続・夜のソムリエ
--- 第二話 ブルゴーニュ(二) ---

午後六時半、松田部長、林田課長、大森係長の三人がまず顔を見せた。しかし、他店の開店であってももう少し長くいるのではないかと思うほどの時間でさっさと切り上げて帰っていった。

入れ替わりに、早速お客様第一号が顔を見せた。喫茶店の客で、昼間、レジ横に置いてあったDMはがきを見てきてくれたのだという。

この喫茶店は、オフィス街にあることからモノトーンのしゃれた造りになっており、店の女の子の制服もモノトーンで統一していることから、客にもオシャレな人たちが少なからずいた。
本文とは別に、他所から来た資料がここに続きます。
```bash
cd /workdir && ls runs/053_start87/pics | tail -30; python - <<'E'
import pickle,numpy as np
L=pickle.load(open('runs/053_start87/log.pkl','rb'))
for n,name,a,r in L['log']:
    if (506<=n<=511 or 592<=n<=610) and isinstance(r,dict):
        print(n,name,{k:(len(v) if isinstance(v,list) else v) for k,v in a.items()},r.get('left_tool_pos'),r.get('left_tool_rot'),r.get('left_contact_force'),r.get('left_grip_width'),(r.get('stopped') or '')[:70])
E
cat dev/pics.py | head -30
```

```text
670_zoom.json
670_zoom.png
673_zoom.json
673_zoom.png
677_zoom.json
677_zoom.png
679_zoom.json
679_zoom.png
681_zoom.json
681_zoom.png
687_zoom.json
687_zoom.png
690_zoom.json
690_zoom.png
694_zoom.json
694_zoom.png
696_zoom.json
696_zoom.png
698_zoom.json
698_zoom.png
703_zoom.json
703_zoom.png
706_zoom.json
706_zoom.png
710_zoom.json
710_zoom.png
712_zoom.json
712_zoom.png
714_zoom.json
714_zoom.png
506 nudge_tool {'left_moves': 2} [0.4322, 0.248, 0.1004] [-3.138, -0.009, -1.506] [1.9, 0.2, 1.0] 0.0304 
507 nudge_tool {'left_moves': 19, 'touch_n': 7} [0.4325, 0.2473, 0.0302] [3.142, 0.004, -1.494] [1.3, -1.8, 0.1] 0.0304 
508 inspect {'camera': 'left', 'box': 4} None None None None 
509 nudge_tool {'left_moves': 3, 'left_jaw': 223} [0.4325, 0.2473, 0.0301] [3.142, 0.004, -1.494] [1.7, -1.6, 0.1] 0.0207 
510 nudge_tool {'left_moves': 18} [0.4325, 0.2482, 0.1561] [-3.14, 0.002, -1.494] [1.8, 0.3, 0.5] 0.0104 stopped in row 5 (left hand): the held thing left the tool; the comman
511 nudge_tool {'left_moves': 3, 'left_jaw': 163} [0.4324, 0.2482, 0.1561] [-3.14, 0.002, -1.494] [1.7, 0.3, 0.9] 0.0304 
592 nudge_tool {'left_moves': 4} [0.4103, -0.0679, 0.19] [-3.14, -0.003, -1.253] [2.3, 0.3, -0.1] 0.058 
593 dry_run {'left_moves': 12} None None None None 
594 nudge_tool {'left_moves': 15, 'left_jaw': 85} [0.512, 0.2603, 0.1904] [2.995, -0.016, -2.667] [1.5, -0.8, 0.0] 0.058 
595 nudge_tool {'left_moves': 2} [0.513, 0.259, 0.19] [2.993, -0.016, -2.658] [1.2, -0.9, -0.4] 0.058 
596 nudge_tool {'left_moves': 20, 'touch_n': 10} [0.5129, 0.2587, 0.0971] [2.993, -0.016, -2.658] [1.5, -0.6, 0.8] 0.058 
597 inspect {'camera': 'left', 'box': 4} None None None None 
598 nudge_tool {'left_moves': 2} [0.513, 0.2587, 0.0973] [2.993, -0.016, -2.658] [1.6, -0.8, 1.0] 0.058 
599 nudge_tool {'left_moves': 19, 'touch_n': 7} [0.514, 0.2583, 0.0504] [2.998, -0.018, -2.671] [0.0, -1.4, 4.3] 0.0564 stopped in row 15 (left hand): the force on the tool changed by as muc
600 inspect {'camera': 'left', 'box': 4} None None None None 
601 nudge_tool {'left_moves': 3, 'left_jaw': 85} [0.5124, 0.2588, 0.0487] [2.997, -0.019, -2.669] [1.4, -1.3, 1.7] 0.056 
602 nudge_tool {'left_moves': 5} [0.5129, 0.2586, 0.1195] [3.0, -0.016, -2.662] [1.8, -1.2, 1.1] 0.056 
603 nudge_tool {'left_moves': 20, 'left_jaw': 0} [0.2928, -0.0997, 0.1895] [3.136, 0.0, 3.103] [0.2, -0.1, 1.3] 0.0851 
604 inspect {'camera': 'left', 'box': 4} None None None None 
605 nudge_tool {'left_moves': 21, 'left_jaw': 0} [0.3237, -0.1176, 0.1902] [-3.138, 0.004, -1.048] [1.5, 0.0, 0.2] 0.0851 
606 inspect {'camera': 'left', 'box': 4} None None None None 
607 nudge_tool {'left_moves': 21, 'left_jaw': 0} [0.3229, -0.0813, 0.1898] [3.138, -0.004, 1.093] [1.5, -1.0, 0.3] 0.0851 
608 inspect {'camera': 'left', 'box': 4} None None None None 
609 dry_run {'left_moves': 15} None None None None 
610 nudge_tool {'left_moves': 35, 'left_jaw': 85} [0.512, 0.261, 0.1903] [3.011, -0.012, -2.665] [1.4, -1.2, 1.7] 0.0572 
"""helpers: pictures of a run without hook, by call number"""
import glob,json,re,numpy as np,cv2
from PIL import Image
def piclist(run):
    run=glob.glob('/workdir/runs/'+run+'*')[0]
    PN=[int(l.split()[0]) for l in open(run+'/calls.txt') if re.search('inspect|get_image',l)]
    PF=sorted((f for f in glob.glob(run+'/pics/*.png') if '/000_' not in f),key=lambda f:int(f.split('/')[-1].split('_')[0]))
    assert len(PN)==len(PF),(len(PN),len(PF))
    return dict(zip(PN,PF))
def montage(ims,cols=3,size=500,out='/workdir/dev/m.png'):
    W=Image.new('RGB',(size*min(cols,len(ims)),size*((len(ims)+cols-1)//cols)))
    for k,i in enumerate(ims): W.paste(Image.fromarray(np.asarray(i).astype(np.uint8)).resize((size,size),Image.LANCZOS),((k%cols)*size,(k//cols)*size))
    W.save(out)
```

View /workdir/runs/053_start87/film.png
しかし、営業をやっていたことがあるとはいえ、三年間を香港で過ごし戻ってきた田中にとっては、 急に店をやるからといって来てくれる客のいようはずがなく、DMはがきを置いてくれたマネージャーの好意はありがたかった。

第一号の客としばらく過ごすうちに、DMはがきを受け取ったメンバーが集まり始めた。 下の坊の女将、千夜のマダム、ベルサイユのママ、味覚寺の住職、DMを作ってくれたつっちゃん、業界関係者に混じって社長も顔を見せてくれた。

「田中君、どうや、上手いこといきそうやないか?こないに簡単に店が出来るとは思わなんだわ。なー、どないや、皆」

「いやー、こないなことで上手いこといくんでしたら、見習わなあきまへんなー」

社長は業界関係者に取り囲まれ、お気楽なもので、まるで自分のアイデアであるかのように自慢して回っている。

そこへビルのオーナーが顔を出してくれた。こちらは会社の若い女子社員を連れて来てくれたのだ。

「いや、おめでとう。店長の方とうまいこと話しおうて、喧嘩せんようにあんじょうやってや」

「はい。どうもありがとうございます。ご迷惑にならないように気をつけたいと思います」

「ほなわしはこれで、うちの子たちにも何か飲ましたって」

丸顔で赤ら顔のビルのオーナーは、そういってドアを開けるとエレベーターホールの方に向かった。ビルの最上階を住まいにしているという話だった。

店内は突然混み合ってきた。すぐに九席しかないカウンターが一杯になり、テーブル席の方にまで客が上がっていく。この喫茶店は、入って左手に黒みかげで出来た低いカウンターがあり、テーブル席は、カウンターの奥に階段で高さをつけた踊り場に数個並んでいる。椅子・テーブルは黒で統一してあり、天井の高いアールデコ風の白壁になっている。